Dari sisi ritel, Corporate Affairs Director PT Sumber Alfaria Trijaya Tbk (Alfamart) Solihin mengklaim jumlah stok di gudang Alfamart dan Alfamidi sudah meningkat dari sekitar 200 ribu liter menjadi 900 ribu liter. Meski begitu, jumlahnya masih di bawah kebutuhan masyarakat yang mencapai 3 juta liter.
"Saat ini ada perbaikan dari 200 ribu liter sekarang 900 ribu ritel. Kalau ditanya butuh, kami butuh 3 juta liter sekali kirim paling tidak," ungkap Solihin.
Ia mengatakan pasokan minyak goreng di gudang milik Alfamart dan Alfamidi meningkat setelah pihak Kementerian Perdagangan menegur distributor atau produsen.
"Sejak menteri (perdagangan) mungkin memberi teguran kepada para distributor, produsen, ada penambahan suplai," ujar Solihin.
Menurut Solihin, perusahaan biasanya langsung memasok seluruh gerai yang membutuhkan stok minyak goreng. Jika pasokan di gudang habis, maka perusahaan akan otomatis melakukan PO terhadap produsen.
"Kalau (stok di gudang) mendekati jumlah tertentu kami order otomatis," imbuh Solihin.
Namun, ia menilai kebiasaan masyarakat yang langsung memborong minyak goreng membuat pasokan langsung ludes seketika. Padahal, masyarakat dapat membeli minyak goreng sesuai kebutuhan rumah tangga.

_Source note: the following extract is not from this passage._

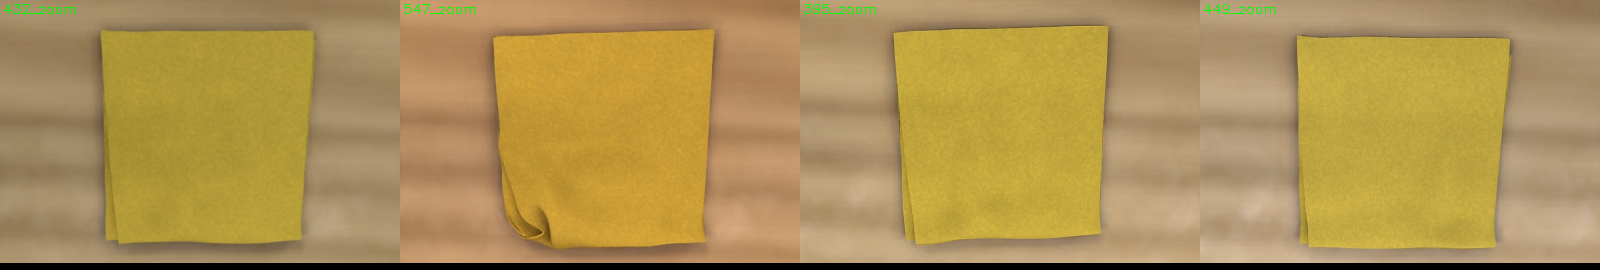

"Kalau sekarang masyarakat cara belinya seperti ini, mau stok berapa pun akan habis. Tapi kalau masyarakat hanya beli untuk kebutuhan rumah, rasanya tidak akan sampai kosong seperti ini, karena sekarang barang datang berapa jam sudah habis," jelas Solihin.
Solihin berharap distribusi pasokan minyak goreng bisa lebih baik ke depannya. Ia menampik kekosongan stok minyak goreng di ritel modern karena ada indikasi penimbunan.
"Tidak lah, berpikiran seperti itu saja tidak," tegas Solihin.
Sementara, Marketing Director PT Indomarco Prismatama (Indomaret) Darmawie Alie mengatakan pihaknya membutuhkan peran pemasok untuk menyediakan minyak goreng Rp14 ribu per liter.
"Untuk mengisi kekosongan perlu di-support suplai dari pemasok," ucap Darmawie.
Untuk satu kali PO, sambung dia, biasanya akan berisi 1.000-2.000 karton. Satu karton berisi enam kemasan minyak goreng ukuran 2 liter.
Jika sekali PO berisi 1.000-2.000 karton, maka seharusnya barang yang datang mencapai 6.000 sampai 12 ribu kemasan minyak goreng berukuran 2 liter.
Namun, itu semua tetap akan bergantung dengan jumlah stok yang dimiliki oleh pemasok.
"(Satu kali PO) tergantung dari jumlah yang dipunyai pemasok. Kalau satu kali PO bisa 1.000-2.000 karton," jelas Darmawie.